From the boardroom to the bedroom (almost)

Automating the self-operating, self-healing grid

“Utilities have to be able to reverse the flow of information and inform customers of their usage and service-impacting events”
-Warren Westrup, AT&T

Automating the self-operating, self-healing grid
The smart grid will require sophisticated enterprise-wide digital communications to enable the rapid transfer of data between monitoring devices, smart meters and in-home gateways with utility back-office systems and to the boardrooms where critical decisions will be made. Utilities have embraced service-oriented architecture (SOA), as a means of linking their various enterprise systems. SOA-enabled systems are easily linked over IP, which is capable of operating over existing cellular wireless systems. Wireless communications are becoming more prevalent in linking disparate systems from the home, through the distribution systems, to substations, control rooms and beyond to the utility’s SOA decision systems. Utility communications of the future will interface even more so with a wide range of systems, some of them owned by the utilities and others owned and provided by carriers such as AT&T.

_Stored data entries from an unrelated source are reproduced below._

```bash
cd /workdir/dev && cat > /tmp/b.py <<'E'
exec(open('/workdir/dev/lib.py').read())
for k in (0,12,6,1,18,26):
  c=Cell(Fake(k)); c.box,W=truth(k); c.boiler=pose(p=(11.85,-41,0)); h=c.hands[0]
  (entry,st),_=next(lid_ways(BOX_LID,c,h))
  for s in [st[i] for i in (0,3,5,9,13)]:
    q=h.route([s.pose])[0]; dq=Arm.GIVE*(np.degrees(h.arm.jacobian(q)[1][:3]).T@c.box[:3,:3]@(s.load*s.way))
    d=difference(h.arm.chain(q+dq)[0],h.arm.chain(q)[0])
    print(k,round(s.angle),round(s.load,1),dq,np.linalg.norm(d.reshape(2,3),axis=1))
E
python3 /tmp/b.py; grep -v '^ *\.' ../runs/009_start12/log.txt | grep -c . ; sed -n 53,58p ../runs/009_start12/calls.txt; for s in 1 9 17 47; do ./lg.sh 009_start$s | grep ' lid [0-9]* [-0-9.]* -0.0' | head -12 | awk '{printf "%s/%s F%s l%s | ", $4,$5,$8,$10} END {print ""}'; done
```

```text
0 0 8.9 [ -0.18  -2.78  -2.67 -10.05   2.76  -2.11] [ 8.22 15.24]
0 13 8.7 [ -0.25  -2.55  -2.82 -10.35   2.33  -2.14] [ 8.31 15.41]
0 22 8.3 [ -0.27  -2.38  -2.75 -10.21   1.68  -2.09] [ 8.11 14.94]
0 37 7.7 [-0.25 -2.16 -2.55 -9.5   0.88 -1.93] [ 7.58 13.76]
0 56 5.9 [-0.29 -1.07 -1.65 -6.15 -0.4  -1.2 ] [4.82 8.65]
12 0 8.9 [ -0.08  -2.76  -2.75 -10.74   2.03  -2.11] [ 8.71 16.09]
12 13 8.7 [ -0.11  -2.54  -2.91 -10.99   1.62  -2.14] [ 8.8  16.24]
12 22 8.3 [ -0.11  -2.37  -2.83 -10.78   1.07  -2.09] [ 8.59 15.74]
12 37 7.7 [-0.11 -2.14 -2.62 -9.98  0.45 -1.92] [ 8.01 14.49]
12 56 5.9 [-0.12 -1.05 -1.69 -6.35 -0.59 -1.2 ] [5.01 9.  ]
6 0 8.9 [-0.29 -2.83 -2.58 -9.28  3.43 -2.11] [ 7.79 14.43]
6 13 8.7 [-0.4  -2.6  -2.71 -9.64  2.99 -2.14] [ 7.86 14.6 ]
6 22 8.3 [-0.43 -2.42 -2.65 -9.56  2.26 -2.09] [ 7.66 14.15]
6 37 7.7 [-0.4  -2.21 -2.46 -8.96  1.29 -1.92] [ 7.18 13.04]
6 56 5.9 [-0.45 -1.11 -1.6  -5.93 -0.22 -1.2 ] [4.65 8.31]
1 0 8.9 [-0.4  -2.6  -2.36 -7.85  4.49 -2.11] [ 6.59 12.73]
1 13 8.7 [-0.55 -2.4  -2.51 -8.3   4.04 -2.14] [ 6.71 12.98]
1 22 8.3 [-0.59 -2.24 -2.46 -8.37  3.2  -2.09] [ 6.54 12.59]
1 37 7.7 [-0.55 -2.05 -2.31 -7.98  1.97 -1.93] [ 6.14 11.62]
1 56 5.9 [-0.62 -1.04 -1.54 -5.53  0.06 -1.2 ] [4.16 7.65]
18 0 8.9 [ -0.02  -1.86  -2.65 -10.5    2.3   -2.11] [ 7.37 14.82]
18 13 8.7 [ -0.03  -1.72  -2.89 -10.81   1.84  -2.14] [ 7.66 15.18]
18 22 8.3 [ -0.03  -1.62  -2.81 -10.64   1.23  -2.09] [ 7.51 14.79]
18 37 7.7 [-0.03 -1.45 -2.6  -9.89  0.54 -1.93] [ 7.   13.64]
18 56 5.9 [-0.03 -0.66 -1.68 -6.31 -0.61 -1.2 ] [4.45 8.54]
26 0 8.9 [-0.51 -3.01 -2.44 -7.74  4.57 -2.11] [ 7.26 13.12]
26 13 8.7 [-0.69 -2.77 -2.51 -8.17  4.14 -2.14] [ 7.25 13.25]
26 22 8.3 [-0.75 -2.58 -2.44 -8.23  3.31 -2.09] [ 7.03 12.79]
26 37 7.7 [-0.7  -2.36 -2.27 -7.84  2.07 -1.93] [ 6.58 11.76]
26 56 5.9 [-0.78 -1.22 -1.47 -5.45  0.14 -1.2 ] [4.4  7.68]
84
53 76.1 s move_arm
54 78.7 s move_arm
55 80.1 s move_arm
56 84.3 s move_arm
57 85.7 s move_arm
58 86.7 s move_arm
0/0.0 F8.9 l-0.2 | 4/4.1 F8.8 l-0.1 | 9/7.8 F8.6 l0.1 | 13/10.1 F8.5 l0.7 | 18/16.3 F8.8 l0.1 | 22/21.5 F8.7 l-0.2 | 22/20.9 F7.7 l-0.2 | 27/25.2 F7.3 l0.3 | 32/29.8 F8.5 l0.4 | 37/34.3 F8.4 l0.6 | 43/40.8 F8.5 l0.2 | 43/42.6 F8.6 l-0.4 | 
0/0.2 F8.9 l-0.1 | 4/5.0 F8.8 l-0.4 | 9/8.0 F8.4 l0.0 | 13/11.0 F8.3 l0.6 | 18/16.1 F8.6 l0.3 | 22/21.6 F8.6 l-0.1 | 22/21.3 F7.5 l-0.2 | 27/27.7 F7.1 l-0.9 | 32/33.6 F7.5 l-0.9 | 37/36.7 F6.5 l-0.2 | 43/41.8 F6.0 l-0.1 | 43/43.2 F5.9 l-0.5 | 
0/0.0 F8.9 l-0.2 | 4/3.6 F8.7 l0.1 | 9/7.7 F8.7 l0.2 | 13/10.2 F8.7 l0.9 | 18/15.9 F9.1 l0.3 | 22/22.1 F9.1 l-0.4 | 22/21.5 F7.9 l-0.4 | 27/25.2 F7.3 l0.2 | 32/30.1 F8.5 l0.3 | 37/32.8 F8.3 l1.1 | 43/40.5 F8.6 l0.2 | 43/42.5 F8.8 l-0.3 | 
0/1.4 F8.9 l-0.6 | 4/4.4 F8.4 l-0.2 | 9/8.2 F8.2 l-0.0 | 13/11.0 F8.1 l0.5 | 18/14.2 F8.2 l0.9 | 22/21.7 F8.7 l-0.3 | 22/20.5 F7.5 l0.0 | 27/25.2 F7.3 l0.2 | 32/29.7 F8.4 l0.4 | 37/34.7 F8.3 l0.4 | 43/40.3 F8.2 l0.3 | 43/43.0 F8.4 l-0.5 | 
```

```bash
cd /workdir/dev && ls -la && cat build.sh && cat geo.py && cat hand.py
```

The following chart shows one view of how the Smart Grid is a subset of the entire utility enterprise and how it is linked to the boardroom by various increasingly intelligent systems.

Reading the chart above from the top down, utility leadership will need vital information to assess business performance and the utility’s communications network will play a critical role  in this process. This vital information\communications network must provide data in real time and must provide the necessary information to all of the utility’s “back office” decision systems and decision makers. For example, there must be information in a customer information system tracking what level of demand response a customer has agreed to, payments due to customers for curtailments, etc.

Utilities will also have to be able to reverse the flow of information and inform customers of their usage and service-impacting events, which means customers need to receive this real-time information on in-home displays which implies two-way communications to the home.
 
The distribution grid itself will have to become much more automated, self-healing, and self-operating through the use of artificial and learned intelligence. Traditional SCADA will become more capable, and the data collected will have to be pushed further into various utility departments that have not dealt with such massive amounts of real-time data.

Demands on utilities’ communications infrastructure
In the past, utilities typically owned most of their communications systems.  Field service was handled through proprietary wireless systems. Often these systems in their current form are obsolete and upgrading them is either difficult, expensive or not an option. Furthermore due to their proprietary nature interoperability, which is seemingly an important feature of a national smart grid, is at risk.

As the deployment of smart meters and other monitoring devices on the Smart Grid become more widespread, they will have to be controlled and managed. Bandwidth and latency factors will also have to be carefully considered especially if a utility intends to use proprietary networks with a limited amount of frequency spectrum.

Solutions
A paradigm shift toward national and international communications interoperability already has occurred – one example is with the GSM standard on which the AT&T network is based. GSM is a global communications technology that is deployed in over 200 countries and has over 3 billion users worldwide. The good news is this enabling technology already exists to help utilities communicate throughout their enterprise and service area – from the boardroom to the home. With the availability and scale of public networks like that of AT&T, it is  no longer practical for utilities to cobble together proprietary communications systems with varying standards or different functional purposes.

Warren Westrup has over 20 years experience working for or with electric and gas utilities. From 2004 until 2008, Warren was with Verizon Wireless as an Enterprise Data Solutions Manager. In his role he worked with electric and gas utilities on custom applications that operated over the Verizon Wireless network. Warren joined AT&T in November 2008 as an Industry Solutions Practice Manager for the utility industry covering primarily the western half of the country.